Tuesday, June 27, 2006

a-ha: Norwegian purveyors of existential angst

Norwegian trio a-ha have been unjustly and perennially derided by so-called "discerning" critics as nothing more than a standard-issue new-wave outfit, or even worse, the progenitors of the horrifying boy-band epidemic of the 1990s. In actuality, nothing could be further than the truth.

While a-ha's signature tune remains the irrepressible and indefatigable "Take on Me", with its instantly recognisable chattering-synth riff, a-ha's other works are even more compelling, and, dare I say it, challenging and thought-provoking.

Perhaps toughened up by a youth spent enduring dreary Scandinavian winters, a-ha songs are typically elliptical, abstract and surreal, touching on cheery subjects like death, failed and/or twisted romances, and Kafkaesque existential angst.

Take the morosely bleak "Scoundrel Days" from 1986, for example. A close-to-the-bone account of a man on the brink, it details his impending mental collapse through brilliantly descriptive yet wonderfully oblique songwords: "For want of an option, I run the wind round, I dream pictures of houses burning, never knowing nothing else to do."

The 1993 masterwork "Memorial Beach" is even more riveting, a gloom-and-doom themed album addressing like-minded topics like mortality, betrayal, depression and psychosis. With self-descriptive titles like "Dark is the Night for All", "Cold as Stone", "Lamb to the Slaughter" and "Lie Down in Darkness", "Memorial Beach" has been criticised, even by longtime a-ha followers, as too much of a heavy-going affair. However, in retrospect, it remains their most mature and rounded work, despite the attendant darkness.

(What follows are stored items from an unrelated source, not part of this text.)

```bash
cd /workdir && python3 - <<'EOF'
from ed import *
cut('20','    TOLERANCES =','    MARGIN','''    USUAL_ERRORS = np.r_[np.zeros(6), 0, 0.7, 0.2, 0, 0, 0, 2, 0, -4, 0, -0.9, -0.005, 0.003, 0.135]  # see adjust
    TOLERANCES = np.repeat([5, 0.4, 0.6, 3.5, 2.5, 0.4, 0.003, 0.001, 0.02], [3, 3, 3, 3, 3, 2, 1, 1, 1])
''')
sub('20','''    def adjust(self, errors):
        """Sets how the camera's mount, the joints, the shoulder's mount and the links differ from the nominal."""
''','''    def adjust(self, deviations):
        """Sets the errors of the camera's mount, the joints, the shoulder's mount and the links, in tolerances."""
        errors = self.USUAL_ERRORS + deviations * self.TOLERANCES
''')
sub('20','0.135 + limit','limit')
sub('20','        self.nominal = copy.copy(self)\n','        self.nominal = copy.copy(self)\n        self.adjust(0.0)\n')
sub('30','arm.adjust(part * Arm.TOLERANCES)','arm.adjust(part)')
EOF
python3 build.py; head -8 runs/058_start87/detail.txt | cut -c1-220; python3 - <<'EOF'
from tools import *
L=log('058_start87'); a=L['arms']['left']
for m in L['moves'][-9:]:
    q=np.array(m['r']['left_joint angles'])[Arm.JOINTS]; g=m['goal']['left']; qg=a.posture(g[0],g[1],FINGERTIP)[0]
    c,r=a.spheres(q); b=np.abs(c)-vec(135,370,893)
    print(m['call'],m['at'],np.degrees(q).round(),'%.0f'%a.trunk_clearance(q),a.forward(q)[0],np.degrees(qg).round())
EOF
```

a-ha in the new millennium have produced even more persuasive works, with a newfound elegance and a sense of establishment only hinted at in previous projects. The title track from 2002's "Lifelines" could well be their most lavish yet, supported by subtle string orchestrations, superior synth work and, of course, Morten Harket's sturm-und-drang, operatic tenor, while "Celice" from 2005's "Analogue" is a more-than-competent stab at merging studied synth-pop aesthetics and visceral rock-out sensibilities. All fantastic stuff.